Господин де Валуа ответил на поклон сухо и свысока, как вельможа, который держит себя на известном расстоянии: затем он повлек мадемуазель Кормон к каким-то вазам с цветами, давая этим понять нарушителю их беседы, что желает избавиться от подслушивания.
— Да и каких идей хотите вы, — зашептал шевалье, наклоняясь к самому уху мадемуазель Кормон, — от юношей, воспитанных в этих отвратительных императорских лицеях? Быть порядочным человеком и принадлежать к хорошему обществу — вот чем порождается способность к возвышенным идеям и к истинной любви.
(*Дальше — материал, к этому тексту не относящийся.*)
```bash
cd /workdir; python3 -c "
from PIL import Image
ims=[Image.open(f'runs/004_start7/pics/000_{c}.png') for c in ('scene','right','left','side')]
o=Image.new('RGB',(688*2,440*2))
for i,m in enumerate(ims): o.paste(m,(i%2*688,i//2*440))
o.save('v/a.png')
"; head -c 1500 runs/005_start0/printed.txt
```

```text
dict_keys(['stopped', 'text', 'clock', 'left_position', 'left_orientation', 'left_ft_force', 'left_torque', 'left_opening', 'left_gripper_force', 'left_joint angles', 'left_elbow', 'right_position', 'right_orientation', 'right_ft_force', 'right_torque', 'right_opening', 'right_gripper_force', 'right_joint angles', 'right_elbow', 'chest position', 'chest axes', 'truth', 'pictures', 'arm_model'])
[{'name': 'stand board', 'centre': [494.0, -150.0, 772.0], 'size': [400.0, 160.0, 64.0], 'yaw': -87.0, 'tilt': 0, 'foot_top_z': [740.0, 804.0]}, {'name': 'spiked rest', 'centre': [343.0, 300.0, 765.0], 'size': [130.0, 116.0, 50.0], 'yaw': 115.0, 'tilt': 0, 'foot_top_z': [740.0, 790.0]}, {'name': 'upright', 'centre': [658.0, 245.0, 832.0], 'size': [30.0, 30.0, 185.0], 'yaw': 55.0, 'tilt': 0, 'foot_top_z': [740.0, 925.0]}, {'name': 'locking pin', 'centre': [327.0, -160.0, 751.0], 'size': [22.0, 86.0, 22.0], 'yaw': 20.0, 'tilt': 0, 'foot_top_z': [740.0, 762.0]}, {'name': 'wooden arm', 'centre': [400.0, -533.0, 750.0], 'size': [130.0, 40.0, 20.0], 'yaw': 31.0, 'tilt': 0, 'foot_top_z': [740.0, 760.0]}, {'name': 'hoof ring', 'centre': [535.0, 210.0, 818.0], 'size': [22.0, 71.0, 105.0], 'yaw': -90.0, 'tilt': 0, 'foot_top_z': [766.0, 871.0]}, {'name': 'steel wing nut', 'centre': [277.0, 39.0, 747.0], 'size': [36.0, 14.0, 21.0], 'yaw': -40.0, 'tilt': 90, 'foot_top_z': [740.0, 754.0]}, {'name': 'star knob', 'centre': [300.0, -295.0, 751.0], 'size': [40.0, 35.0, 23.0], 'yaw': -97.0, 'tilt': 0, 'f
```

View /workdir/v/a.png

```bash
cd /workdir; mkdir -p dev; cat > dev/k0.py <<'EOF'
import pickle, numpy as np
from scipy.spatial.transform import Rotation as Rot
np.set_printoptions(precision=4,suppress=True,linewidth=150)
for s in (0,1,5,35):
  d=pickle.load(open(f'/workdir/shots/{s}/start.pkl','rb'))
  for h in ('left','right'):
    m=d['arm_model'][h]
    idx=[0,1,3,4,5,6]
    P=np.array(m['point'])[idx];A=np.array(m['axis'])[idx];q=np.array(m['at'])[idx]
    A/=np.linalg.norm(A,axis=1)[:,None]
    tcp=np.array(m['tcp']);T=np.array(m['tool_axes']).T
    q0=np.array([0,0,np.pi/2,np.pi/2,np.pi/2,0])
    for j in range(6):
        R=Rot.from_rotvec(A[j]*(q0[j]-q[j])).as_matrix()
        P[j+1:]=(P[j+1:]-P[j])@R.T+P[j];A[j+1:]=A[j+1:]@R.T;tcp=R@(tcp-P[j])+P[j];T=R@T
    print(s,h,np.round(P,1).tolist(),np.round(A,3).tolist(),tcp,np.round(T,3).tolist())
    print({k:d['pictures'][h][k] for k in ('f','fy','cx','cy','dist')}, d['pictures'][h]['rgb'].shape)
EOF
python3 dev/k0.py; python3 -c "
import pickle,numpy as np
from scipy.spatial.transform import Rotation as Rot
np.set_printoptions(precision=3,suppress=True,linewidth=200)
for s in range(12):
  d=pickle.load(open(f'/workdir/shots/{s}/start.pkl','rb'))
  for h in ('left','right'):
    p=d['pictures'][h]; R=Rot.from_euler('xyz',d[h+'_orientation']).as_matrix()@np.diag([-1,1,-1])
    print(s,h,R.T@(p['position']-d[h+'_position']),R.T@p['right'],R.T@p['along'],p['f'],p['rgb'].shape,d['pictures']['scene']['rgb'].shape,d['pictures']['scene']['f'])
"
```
Не трудно, глядя на него, предсказать, что бедный мальчик совсем лишится рассудка и бесславно сойдет в могилу. Взгляните, как он бледен и худ!
— Его мать уверяет, что он слишком много работает, — простодушно ответила старая дева, — он занимается по ночам — и, как вы думаете, чем? — читает и пишет! Что проку для карьеры молодого человека в том, что он пишет по ночам?
— Оттого в нем и чуть душа держится, — отозвался шевалье, стараясь направить мысли старой девы на такую почву, где, как он надеялся, с его помощью она почувствует отвращение к Атаназу. — Поистине ужасные нравы были в этих императорских лицеях.
— О да! — согласилась простушка. — Ведь их, кажется, выводили на прогулку под барабанный бой? А наставники их были нечестивее язычников. Бедные дети, их к тому же одевали в мундиры, совсем как солдат! Придет же такое в голову!